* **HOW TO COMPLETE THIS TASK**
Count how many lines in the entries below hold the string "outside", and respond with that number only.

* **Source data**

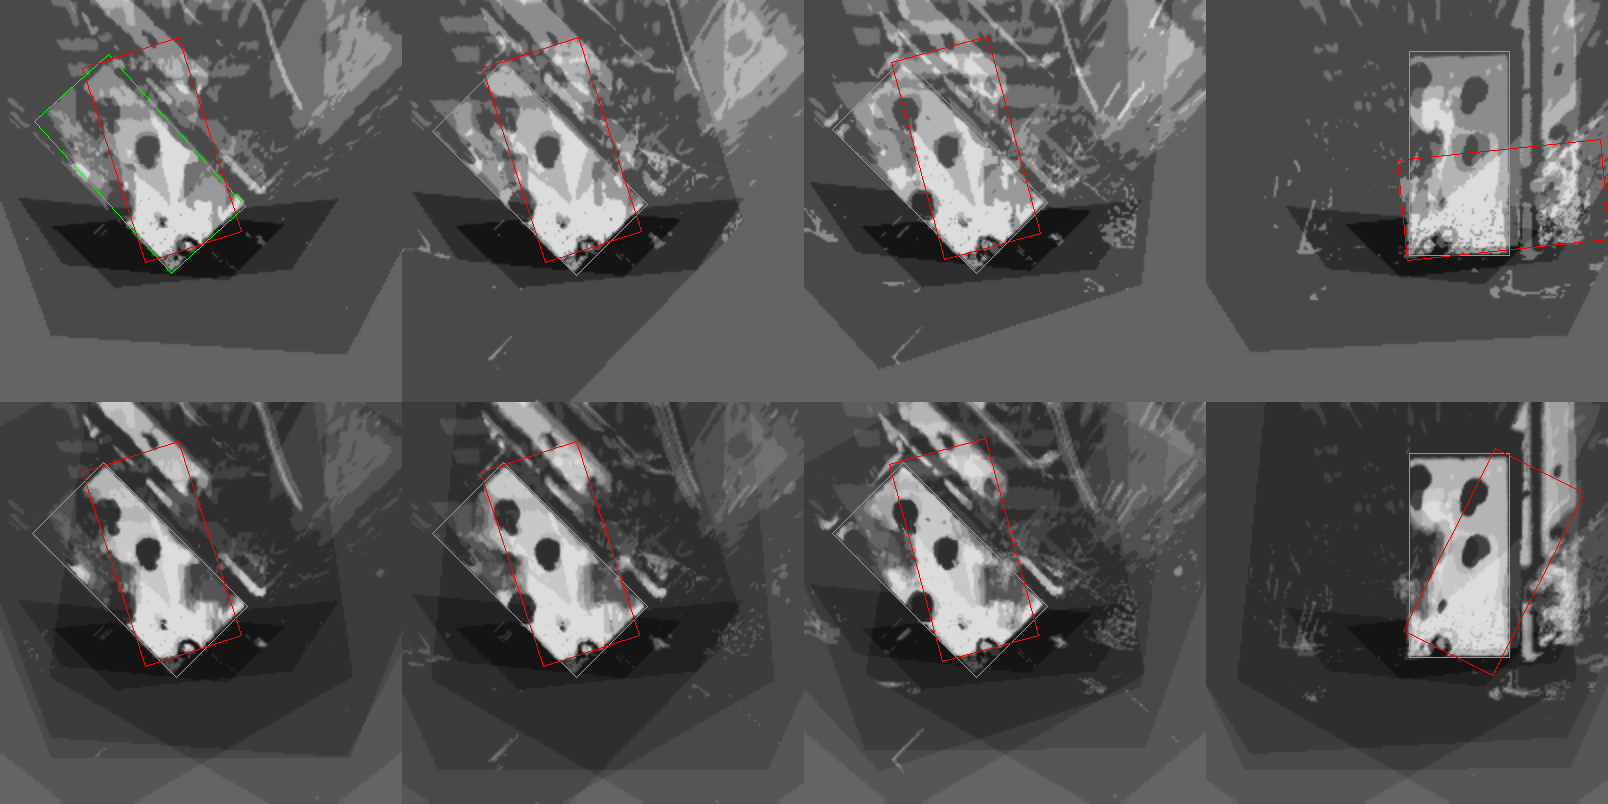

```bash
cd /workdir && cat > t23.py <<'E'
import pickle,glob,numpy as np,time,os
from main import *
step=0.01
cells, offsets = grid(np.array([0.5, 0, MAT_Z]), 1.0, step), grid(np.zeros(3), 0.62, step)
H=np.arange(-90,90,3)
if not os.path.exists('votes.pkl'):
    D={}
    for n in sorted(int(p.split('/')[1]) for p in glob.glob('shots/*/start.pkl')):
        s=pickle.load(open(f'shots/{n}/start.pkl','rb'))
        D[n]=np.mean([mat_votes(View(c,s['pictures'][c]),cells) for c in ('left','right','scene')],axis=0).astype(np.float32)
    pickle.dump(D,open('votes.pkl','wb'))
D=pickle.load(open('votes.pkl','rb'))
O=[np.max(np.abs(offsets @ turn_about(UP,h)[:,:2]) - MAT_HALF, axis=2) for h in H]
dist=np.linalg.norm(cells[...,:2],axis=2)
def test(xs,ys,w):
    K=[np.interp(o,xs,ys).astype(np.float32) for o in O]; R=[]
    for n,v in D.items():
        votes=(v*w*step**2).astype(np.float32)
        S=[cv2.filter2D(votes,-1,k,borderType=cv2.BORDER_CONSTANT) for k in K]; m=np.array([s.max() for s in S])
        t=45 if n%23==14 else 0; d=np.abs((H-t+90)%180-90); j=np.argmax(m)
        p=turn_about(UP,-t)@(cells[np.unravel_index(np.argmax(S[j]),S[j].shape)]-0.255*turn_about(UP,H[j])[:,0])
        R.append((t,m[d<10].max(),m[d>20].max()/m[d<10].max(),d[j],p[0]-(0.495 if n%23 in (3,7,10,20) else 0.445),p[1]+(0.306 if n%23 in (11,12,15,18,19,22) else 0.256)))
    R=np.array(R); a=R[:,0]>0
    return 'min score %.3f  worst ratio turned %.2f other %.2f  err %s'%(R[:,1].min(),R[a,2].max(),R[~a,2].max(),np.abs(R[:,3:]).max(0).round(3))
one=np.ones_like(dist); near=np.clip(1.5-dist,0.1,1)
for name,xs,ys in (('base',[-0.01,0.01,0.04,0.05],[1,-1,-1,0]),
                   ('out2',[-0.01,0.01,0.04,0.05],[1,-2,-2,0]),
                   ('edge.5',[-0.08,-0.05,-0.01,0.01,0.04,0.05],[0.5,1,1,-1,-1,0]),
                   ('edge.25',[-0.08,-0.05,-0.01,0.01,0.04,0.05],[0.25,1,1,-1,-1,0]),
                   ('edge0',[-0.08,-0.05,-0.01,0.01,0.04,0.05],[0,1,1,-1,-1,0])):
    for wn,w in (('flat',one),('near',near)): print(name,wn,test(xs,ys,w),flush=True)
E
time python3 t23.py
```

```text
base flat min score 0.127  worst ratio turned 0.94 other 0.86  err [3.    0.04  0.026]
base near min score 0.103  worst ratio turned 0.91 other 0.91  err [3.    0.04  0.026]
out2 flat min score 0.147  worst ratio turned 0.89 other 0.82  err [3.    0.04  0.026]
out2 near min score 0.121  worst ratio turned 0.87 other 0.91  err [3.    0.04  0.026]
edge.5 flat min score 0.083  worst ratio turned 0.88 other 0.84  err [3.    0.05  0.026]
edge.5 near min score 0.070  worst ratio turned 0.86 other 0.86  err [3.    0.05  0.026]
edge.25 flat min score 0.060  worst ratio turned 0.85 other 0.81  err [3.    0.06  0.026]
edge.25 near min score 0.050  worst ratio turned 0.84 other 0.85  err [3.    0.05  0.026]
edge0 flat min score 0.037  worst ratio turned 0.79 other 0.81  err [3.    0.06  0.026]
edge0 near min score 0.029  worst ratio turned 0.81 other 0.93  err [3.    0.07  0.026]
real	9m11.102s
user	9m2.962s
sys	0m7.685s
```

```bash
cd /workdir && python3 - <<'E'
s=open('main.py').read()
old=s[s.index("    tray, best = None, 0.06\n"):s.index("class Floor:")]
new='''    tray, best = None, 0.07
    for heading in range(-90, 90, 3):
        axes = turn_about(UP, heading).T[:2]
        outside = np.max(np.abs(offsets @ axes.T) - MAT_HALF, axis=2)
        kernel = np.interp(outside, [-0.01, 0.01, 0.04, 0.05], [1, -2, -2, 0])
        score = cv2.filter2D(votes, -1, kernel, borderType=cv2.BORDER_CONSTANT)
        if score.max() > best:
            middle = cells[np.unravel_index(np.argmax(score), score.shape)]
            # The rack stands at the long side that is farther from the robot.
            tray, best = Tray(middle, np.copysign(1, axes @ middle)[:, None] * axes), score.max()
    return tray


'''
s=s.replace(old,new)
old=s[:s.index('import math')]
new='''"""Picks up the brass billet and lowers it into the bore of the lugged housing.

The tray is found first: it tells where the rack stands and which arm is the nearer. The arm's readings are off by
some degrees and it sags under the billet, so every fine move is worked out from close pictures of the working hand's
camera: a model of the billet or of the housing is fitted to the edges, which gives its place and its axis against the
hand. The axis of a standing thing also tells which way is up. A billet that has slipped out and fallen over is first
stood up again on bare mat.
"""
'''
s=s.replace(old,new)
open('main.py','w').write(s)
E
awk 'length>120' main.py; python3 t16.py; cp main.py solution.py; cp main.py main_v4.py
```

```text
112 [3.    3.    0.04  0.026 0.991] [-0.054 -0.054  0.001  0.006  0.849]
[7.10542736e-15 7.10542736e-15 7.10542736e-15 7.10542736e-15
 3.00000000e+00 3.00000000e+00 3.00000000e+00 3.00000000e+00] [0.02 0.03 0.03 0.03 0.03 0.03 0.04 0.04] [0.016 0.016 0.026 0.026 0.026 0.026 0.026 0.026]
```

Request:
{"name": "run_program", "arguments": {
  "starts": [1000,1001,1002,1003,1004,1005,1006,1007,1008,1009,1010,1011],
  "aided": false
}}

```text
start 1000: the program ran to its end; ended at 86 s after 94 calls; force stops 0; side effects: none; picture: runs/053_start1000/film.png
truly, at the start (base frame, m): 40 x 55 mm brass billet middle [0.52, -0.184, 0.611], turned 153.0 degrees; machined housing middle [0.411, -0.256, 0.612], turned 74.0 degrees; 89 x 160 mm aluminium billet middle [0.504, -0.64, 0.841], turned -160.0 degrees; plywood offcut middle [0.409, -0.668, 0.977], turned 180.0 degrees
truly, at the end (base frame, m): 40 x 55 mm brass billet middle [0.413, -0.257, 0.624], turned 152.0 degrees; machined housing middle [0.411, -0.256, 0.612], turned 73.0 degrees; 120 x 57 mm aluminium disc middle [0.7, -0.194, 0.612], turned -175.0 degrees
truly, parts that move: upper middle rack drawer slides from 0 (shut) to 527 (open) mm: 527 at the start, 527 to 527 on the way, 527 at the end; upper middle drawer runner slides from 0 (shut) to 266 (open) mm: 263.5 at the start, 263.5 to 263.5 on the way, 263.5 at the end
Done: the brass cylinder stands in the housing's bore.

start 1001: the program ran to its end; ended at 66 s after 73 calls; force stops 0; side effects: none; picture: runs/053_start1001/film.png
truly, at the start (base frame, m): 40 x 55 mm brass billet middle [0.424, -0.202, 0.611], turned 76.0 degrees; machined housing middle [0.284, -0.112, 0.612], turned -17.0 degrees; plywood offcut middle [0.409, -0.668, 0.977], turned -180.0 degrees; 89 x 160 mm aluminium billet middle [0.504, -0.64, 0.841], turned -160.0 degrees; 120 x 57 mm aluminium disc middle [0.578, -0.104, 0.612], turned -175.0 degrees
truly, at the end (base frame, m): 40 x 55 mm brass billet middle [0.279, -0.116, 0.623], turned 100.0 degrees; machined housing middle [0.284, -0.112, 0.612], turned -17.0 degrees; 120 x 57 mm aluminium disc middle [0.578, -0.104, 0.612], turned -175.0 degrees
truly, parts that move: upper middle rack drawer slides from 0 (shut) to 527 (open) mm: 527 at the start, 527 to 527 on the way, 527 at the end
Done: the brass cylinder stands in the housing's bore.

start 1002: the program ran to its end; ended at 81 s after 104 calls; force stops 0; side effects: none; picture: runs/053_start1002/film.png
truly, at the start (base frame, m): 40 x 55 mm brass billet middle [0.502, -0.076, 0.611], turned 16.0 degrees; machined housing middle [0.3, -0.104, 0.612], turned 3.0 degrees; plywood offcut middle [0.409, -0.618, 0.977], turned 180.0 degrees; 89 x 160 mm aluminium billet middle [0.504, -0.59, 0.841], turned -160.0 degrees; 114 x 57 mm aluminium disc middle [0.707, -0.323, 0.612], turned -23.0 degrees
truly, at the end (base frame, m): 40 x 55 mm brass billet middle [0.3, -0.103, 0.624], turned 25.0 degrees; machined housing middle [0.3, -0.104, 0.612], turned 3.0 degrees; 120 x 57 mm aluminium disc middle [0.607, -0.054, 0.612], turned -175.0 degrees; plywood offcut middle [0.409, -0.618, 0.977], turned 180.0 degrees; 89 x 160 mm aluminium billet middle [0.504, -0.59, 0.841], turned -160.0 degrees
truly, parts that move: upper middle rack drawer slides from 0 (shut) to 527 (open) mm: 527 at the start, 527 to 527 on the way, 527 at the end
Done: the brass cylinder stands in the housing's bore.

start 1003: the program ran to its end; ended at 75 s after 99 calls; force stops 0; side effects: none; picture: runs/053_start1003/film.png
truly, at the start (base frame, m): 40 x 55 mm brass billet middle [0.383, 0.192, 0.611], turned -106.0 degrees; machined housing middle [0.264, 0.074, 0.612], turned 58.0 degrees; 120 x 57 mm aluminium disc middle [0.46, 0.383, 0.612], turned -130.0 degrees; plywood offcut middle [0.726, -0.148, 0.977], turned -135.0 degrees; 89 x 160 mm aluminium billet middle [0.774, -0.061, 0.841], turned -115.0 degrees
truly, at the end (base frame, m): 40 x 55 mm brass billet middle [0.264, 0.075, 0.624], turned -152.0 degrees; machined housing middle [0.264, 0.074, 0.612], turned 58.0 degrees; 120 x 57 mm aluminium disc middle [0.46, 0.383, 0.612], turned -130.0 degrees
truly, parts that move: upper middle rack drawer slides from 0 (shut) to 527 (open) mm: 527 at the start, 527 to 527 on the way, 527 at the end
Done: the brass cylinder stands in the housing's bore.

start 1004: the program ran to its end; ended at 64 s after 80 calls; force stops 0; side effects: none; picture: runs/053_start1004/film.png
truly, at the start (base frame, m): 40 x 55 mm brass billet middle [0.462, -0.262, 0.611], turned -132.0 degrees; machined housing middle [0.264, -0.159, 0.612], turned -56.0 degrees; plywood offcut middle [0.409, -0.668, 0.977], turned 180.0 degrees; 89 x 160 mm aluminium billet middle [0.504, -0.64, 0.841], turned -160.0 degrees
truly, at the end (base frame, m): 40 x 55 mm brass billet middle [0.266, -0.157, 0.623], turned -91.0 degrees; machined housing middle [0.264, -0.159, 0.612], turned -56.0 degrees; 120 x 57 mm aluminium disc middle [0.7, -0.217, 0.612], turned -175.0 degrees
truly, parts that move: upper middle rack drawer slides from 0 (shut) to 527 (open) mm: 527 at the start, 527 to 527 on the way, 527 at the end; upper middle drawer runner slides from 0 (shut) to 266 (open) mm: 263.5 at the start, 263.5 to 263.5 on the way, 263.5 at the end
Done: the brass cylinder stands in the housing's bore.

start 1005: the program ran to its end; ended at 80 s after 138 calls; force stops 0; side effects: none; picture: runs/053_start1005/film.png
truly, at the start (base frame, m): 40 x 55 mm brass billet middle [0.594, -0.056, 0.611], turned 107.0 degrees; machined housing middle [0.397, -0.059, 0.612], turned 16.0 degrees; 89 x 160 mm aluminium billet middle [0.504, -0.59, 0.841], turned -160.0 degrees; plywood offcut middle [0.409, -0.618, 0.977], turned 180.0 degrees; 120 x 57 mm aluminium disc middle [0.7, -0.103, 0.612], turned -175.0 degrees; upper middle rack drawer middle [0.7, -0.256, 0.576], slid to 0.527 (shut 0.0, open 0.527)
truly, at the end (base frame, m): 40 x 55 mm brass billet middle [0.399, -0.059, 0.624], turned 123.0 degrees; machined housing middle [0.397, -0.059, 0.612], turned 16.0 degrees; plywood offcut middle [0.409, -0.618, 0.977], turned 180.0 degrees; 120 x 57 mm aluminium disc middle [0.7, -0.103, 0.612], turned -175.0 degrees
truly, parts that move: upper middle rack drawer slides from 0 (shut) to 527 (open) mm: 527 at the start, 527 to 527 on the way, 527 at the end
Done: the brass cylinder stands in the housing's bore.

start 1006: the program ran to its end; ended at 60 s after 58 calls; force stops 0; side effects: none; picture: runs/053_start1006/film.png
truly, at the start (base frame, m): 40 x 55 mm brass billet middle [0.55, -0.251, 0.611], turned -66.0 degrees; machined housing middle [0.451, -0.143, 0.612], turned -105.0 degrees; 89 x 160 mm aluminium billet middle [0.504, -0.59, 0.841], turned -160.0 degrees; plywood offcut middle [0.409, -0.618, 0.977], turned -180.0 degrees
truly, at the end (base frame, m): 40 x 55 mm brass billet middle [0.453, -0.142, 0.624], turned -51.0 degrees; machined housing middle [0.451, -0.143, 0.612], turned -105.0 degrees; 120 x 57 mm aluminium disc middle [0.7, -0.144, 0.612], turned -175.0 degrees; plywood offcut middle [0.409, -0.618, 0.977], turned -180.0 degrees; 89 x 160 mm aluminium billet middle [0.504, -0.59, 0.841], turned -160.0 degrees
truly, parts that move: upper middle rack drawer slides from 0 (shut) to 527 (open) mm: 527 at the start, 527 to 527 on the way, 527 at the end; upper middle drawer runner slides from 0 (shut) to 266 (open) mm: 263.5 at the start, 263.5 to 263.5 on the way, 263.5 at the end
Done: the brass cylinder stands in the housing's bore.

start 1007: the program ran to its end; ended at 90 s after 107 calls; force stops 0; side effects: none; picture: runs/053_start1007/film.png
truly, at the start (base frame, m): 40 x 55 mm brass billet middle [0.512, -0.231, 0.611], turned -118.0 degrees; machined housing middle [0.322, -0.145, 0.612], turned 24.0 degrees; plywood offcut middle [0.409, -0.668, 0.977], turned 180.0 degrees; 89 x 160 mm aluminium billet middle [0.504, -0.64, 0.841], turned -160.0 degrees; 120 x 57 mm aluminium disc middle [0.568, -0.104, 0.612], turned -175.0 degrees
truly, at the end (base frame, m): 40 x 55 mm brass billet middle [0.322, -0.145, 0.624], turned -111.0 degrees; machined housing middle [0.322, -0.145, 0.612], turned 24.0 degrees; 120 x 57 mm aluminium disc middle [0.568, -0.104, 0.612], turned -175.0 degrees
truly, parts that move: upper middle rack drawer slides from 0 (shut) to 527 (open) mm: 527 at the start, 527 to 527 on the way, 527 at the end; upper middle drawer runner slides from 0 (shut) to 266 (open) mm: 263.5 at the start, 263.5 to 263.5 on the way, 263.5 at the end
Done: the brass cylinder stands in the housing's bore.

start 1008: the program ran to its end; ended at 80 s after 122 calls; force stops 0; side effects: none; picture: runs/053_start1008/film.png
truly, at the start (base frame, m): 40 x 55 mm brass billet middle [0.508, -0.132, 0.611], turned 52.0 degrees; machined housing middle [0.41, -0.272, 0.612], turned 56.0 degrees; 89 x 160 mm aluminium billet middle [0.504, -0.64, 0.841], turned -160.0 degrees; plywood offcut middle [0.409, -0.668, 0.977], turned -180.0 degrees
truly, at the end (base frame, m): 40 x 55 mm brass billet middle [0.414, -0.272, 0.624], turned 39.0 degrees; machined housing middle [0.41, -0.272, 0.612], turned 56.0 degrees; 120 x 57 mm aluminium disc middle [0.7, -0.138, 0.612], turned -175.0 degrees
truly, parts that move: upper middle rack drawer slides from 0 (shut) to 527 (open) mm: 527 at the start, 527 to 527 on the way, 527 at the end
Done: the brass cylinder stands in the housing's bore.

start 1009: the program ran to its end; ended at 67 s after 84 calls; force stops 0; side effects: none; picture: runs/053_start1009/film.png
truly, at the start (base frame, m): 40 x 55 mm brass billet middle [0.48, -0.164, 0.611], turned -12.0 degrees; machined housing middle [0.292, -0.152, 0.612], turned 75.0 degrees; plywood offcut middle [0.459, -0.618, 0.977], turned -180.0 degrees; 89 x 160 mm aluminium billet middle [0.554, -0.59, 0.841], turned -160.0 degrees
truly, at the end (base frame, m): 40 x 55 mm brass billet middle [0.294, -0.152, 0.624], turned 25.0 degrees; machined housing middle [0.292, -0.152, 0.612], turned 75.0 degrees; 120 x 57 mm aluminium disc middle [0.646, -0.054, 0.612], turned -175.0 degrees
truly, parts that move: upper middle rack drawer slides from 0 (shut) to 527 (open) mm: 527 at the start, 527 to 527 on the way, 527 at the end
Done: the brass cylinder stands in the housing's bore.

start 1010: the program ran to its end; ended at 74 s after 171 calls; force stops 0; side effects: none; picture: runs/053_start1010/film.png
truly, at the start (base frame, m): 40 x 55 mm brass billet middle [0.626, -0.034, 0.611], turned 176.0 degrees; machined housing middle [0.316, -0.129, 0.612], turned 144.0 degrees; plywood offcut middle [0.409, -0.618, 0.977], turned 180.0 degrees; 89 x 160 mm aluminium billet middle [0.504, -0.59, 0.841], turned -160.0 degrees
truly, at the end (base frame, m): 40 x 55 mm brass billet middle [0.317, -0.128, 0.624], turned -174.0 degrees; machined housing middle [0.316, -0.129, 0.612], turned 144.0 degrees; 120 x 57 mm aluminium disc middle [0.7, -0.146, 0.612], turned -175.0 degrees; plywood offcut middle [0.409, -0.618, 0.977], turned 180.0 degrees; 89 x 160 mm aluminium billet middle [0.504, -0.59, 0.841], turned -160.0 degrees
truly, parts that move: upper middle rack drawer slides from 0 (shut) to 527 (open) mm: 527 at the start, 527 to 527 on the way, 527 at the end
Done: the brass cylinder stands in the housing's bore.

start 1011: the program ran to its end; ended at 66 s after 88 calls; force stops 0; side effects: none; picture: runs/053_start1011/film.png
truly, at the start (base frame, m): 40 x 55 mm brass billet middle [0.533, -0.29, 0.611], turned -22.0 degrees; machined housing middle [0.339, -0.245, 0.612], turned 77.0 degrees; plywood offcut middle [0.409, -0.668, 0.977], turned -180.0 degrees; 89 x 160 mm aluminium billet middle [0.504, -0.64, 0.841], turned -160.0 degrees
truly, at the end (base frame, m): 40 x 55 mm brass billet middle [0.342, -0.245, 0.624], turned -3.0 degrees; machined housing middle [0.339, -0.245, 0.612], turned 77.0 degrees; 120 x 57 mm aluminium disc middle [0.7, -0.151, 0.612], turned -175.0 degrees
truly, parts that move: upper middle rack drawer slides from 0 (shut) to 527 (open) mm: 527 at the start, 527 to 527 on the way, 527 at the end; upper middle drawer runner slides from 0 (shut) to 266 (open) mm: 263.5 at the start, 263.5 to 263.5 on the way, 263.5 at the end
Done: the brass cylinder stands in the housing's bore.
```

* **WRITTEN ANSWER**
2